Iker Casillas, capitán del equipo de España, actual campeón del Mundo y tricampeón de la Eurocopa, considera que el sueño de ver a Venezuela en el Mundial Brasil 2014 puede convertirse en una realidad, siempre y cuando alrededor de la Vinotinto exista una integración en la que confluyan jugadores, técnicos, directivos, medios de comunicación y, fundamentalmente, el público.

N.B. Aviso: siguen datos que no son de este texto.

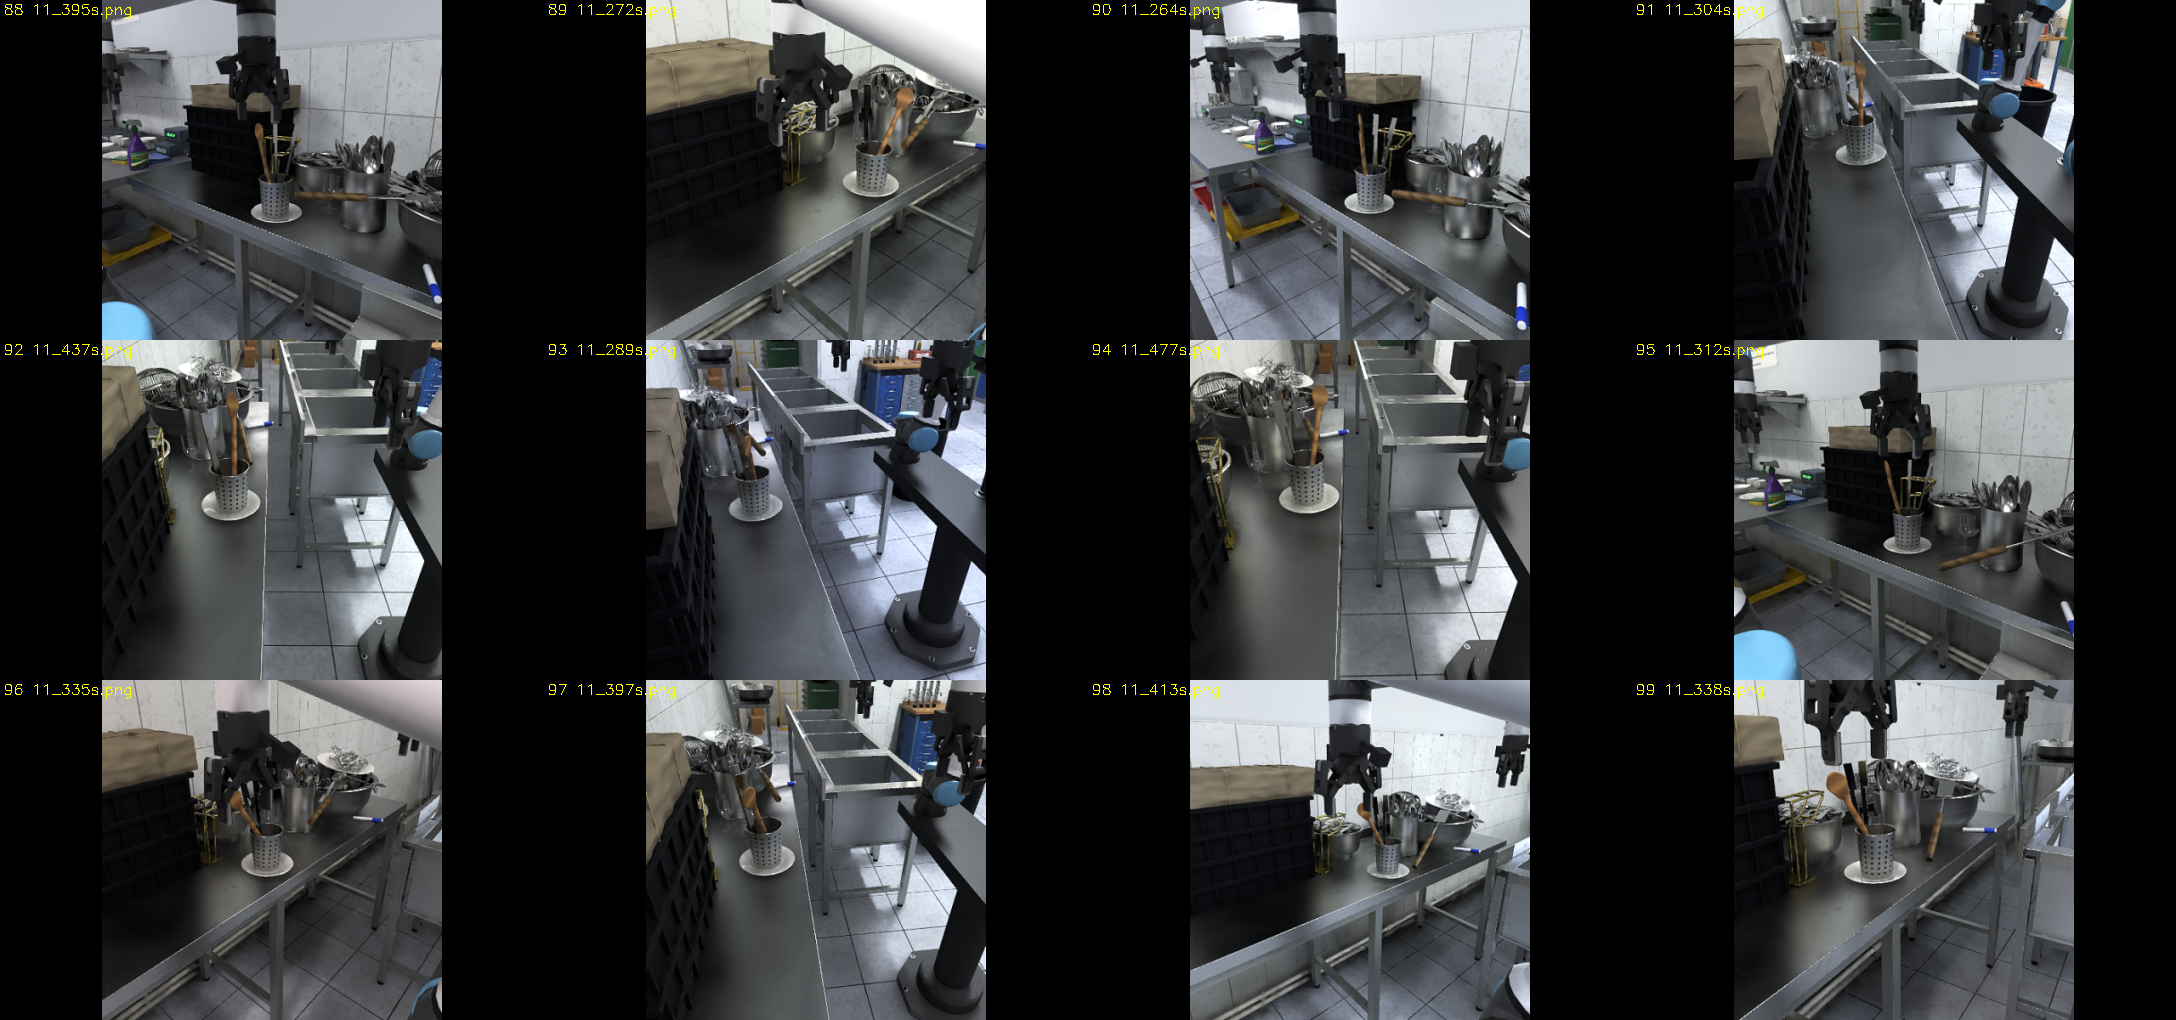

“Los jugadores deben sentirse bien respaldados. Que patrocinantes, medios de comunicación, directivos, técnicos y el público deben colaborar para que el equipo funcione de la mejor manera posible y así ese sueño puede convertirse en una realidad. Pueden ver que España pasó muchos años sin lograr un lauro importante y ahora, por esa confluencia de todos los que sienten la camiseta como suya, somos un grupo exitoso, con títulos de Europa y uno Mundial. Eso es una muestra que el trabajo bien hecho rinde sus frutos”, dijo el cancerbero del Real Madrid.
Casillas indicó que en su futuro no está la posibilidad de convertirse en entrenador, porque lo considera un trabajo muy duro. “Es difícil tener 23 jugadores y sólo poder jugar con once y hacer tres cambios”.
En cuanto a la importancia de los lauros conquistado por España en años recientes, el portero destacó que a su criterio la Copa de Europa de 2008 tiene una importancia especial.
“Porque la gente de España, después de más de 40 años, volvió otra vez a saborear un triunfo internacional. Para mí fue un momento inolvidable, aunque en 2010 le pusimos la guinda al pastel, con el Mundial”, dijo.
Posteriormente, el guardameta español realizó, en horas de la tarde, una clínica de fútbol con 250 niños, mientras que más de 2500 lo veían desde las gradas del Estadio Olímpico de la UCV.